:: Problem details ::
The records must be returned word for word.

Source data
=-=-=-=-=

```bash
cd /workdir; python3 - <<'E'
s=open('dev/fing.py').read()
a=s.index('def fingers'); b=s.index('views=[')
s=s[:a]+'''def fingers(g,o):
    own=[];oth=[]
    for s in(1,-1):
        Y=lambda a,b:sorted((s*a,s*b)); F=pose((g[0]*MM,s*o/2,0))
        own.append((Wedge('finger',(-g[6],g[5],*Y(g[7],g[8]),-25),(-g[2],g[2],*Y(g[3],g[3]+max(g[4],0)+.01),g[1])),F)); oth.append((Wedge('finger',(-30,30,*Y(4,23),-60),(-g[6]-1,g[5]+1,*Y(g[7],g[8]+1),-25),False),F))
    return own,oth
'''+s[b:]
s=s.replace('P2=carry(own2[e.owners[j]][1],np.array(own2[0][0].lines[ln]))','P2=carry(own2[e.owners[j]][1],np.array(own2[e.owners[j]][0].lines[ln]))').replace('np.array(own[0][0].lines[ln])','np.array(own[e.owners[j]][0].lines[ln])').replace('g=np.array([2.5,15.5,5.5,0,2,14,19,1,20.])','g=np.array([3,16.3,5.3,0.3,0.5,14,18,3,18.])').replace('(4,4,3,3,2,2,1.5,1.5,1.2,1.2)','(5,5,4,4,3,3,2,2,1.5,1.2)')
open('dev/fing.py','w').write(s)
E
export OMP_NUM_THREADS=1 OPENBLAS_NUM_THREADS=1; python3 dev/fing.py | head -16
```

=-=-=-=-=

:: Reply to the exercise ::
```bash
cd /workdir; python3 - <<'E'
s=open('dev/fing.py').read()
a=s.index('def fingers'); b=s.index('views=[')
s=s[:a]+'''def fingers(g,o):
    own=[];oth=[]
    for s in(1,-1):
        Y=lambda a,b:sorted((s*a,s*b)); F=pose((g[0]*MM,s*o/2,0))
        own.append((Wedge('finger',(-g[6],g[5],*Y(g[7],g[8]),-25),(-g[2],g[2],*Y(g[3],g[3]+max(g[4],0)+.01),g[1])),F)); oth.append((Wedge('finger',(-30,30,*Y(4,23),-60),(-g[6]-1,g[5]+1,*Y(g[7],g[8]+1),-25),False),F))
    return own,oth
'''+s[b:]
s=s.replace('P2=carry(own2[e.owners[j]][1],np.array(own2[0][0].lines[ln]))','P2=carry(own2[e.owners[j]][1],np.array(own2[e.owners[j]][0].lines[ln]))').replace('np.array(own[0][0].lines[ln])','np.array(own[e.owners[j]][0].lines[ln])').replace('g=np.array([2.5,15.5,5.5,0,2,14,19,1,20.])','g=np.array([3,16.3,5.3,0.3,0.5,14,18,3,18.])').replace('(4,4,3,3,2,2,1.5,1.5,1.2,1.2)','(5,5,4,4,3,3,2,2,1.5,1.2)')
open('dev/fing.py','w').write(s)
E
export OMP_NUM_THREADS=1 OPENBLAS_NUM_THREADS=1; python3 dev/fing.py | head -16
```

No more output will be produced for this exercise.